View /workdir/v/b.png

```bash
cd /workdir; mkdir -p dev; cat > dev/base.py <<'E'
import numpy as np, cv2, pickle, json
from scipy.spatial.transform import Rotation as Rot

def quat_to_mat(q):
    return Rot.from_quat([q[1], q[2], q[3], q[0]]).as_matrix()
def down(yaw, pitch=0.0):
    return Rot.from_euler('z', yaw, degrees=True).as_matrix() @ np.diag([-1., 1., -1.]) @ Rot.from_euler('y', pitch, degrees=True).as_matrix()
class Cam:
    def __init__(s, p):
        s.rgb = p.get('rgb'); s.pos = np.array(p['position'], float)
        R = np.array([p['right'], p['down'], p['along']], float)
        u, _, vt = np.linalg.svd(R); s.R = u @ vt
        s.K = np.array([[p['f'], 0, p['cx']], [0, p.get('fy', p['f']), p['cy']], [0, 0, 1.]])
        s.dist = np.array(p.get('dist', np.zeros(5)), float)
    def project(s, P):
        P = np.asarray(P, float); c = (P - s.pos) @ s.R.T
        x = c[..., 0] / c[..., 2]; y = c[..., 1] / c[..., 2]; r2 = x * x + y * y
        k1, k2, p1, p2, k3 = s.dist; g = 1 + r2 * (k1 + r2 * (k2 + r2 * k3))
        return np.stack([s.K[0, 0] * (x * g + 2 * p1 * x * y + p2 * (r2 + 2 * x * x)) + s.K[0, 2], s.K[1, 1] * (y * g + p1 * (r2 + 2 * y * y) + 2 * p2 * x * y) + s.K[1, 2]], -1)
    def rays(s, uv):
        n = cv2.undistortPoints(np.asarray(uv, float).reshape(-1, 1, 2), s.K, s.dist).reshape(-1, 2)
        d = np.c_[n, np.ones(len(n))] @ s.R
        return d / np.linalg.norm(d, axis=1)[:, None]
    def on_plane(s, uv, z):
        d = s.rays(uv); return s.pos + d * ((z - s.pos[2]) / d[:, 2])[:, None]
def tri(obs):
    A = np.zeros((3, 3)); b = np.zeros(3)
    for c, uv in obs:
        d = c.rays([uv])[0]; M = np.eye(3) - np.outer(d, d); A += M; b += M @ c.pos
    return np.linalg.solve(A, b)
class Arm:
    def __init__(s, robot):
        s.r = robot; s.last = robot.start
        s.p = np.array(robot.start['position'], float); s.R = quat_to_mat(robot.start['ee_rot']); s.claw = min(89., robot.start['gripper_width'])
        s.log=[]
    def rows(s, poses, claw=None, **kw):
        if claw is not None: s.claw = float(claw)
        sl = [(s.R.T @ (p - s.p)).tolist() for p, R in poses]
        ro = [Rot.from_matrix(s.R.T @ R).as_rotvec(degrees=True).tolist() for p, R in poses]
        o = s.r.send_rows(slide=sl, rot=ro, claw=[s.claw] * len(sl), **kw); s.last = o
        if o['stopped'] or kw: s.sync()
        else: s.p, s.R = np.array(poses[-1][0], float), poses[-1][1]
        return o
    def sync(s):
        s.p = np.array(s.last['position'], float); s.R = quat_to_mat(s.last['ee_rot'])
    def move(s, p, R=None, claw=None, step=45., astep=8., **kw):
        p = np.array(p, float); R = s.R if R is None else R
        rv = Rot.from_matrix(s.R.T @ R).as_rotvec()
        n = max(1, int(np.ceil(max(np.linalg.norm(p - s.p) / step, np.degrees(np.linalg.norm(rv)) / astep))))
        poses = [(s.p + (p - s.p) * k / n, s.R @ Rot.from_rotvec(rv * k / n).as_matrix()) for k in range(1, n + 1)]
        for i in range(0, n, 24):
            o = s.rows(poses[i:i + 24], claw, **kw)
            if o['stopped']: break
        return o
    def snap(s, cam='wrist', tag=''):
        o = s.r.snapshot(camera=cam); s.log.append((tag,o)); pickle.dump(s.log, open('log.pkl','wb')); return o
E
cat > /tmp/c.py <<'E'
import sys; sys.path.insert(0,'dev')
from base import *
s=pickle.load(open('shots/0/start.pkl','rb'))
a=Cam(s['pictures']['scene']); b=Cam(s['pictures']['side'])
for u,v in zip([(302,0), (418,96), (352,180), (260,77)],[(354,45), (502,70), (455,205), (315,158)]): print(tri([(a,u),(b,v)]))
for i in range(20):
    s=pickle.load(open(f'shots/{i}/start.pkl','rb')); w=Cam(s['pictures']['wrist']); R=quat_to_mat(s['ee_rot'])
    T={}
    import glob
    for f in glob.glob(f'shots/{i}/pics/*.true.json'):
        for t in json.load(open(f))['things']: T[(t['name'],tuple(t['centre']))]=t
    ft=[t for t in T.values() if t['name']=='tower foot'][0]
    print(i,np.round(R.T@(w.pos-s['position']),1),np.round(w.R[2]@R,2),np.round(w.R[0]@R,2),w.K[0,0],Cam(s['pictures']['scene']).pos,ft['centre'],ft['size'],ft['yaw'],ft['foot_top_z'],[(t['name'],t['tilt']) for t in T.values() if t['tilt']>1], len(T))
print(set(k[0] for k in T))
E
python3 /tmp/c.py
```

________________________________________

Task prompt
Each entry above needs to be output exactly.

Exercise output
View /workdir/v/b.png

```bash
cd /workdir; mkdir -p dev; cat > dev/base.py <<'E'
import numpy as np, cv2, pickle, json
from scipy.spatial.transform import Rotation as Rot

def quat_to_mat(q):
    return Rot.from_quat([q[1], q[2], q[3], q[0]]).as_matrix()
def down(yaw, pitch=0.0):
    return Rot.from_euler('z', yaw, degrees=True).as_matrix() @ np.diag([-1., 1., -1.]) @ Rot.from_euler('y', pitch, degrees=True).as_matrix()
class Cam:
    def __init__(s, p):
        s.rgb = p.get('rgb'); s.pos = np.array(p['position'], float)
        R = np.array([p['right'], p['down'], p['along']], float)
        u, _, vt = np.linalg.svd(R); s.R = u @ vt
        s.K = np.array([[p['f'], 0, p['cx']], [0, p.get('fy', p['f']), p['cy']], [0, 0, 1.]])
        s.dist = np.array(p.get('dist', np.zeros(5)), float)
    def project(s, P):
        P = np.asarray(P, float); c = (P - s.pos) @ s.R.T
        x = c[..., 0] / c[..., 2]; y = c[..., 1] / c[..., 2]; r2 = x * x + y * y
        k1, k2, p1, p2, k3 = s.dist; g = 1 + r2 * (k1 + r2 * (k2 + r2 * k3))
        return np.stack([s.K[0, 0] * (x * g + 2 * p1 * x * y + p2 * (r2 + 2 * x * x)) + s.K[0, 2], s.K[1, 1] * (y * g + p1 * (r2 + 2 * y * y) + 2 * p2 * x * y) + s.K[1, 2]], -1)
    def rays(s, uv):
        n = cv2.undistortPoints(np.asarray(uv, float).reshape(-1, 1, 2), s.K, s.dist).reshape(-1, 2)
        d = np.c_[n, np.ones(len(n))] @ s.R
        return d / np.linalg.norm(d, axis=1)[:, None]
    def on_plane(s, uv, z):
        d = s.rays(uv); return s.pos + d * ((z - s.pos[2]) / d[:, 2])[:, None]
def tri(obs):
    A = np.zeros((3, 3)); b = np.zeros(3)
    for c, uv in obs:
        d = c.rays([uv])[0]; M = np.eye(3) - np.outer(d, d); A += M; b += M @ c.pos
    return np.linalg.solve(A, b)
class Arm:
    def __init__(s, robot):
        s.r = robot; s.last = robot.start
        s.p = np.array(robot.start['position'], float); s.R = quat_to_mat(robot.start['ee_rot']); s.claw = min(89., robot.start['gripper_width'])
        s.log=[]
    def rows(s, poses, claw=None, **kw):
        if claw is not None: s.claw = float(claw)
        sl = [(s.R.T @ (p - s.p)).tolist() for p, R in poses]
        ro = [Rot.from_matrix(s.R.T @ R).as_rotvec(degrees=True).tolist() for p, R in poses]
        o = s.r.send_rows(slide=sl, rot=ro, claw=[s.claw] * len(sl), **kw); s.last = o
        if o['stopped'] or kw: s.sync()
        else: s.p, s.R = np.array(poses[-1][0], float), poses[-1][1]
        return o
    def sync(s):
        s.p = np.array(s.last['position'], float); s.R = quat_to_mat(s.last['ee_rot'])
    def move(s, p, R=None, claw=None, step=45., astep=8., **kw):
        p = np.array(p, float); R = s.R if R is None else R
        rv = Rot.from_matrix(s.R.T @ R).as_rotvec()
        n = max(1, int(np.ceil(max(np.linalg.norm(p - s.p) / step, np.degrees(np.linalg.norm(rv)) / astep))))
        poses = [(s.p + (p - s.p) * k / n, s.R @ Rot.from_rotvec(rv * k / n).as_matrix()) for k in range(1, n + 1)]
        for i in range(0, n, 24):
            o = s.rows(poses[i:i + 24], claw, **kw)
            if o['stopped']: break
        return o
    def snap(s, cam='wrist', tag=''):
        o = s.r.snapshot(camera=cam); s.log.append((tag,o)); pickle.dump(s.log, open('log.pkl','wb')); return o
E
cat > /tmp/c.py <<'E'
import sys; sys.path.insert(0,'dev')
from base import *
s=pickle.load(open('shots/0/start.pkl','rb'))
a=Cam(s['pictures']['scene']); b=Cam(s['pictures']['side'])
for u,v in zip([(302,0), (418,96), (352,180), (260,77)],[(354,45), (502,70), (455,205), (315,158)]): print(tri([(a,u),(b,v)]))
for i in range(20):
    s=pickle.load(open(f'shots/{i}/start.pkl','rb')); w=Cam(s['pictures']['wrist']); R=quat_to_mat(s['ee_rot'])
    T={}
    import glob
    for f in glob.glob(f'shots/{i}/pics/*.true.json'):
        for t in json.load(open(f))['things']: T[(t['name'],tuple(t['centre']))]=t
    ft=[t for t in T.values() if t['name']=='tower foot'][0]
    print(i,np.round(R.T@(w.pos-s['position']),1),np.round(w.R[2]@R,2),np.round(w.R[0]@R,2),w.K[0,0],Cam(s['pictures']['scene']).pos,ft['centre'],ft['size'],ft['yaw'],ft['foot_top_z'],[(t['name'],t['tilt']) for t in T.values() if t['tilt']>1], len(T))
print(set(k[0] for k in T))
E
python3 /tmp/c.py
```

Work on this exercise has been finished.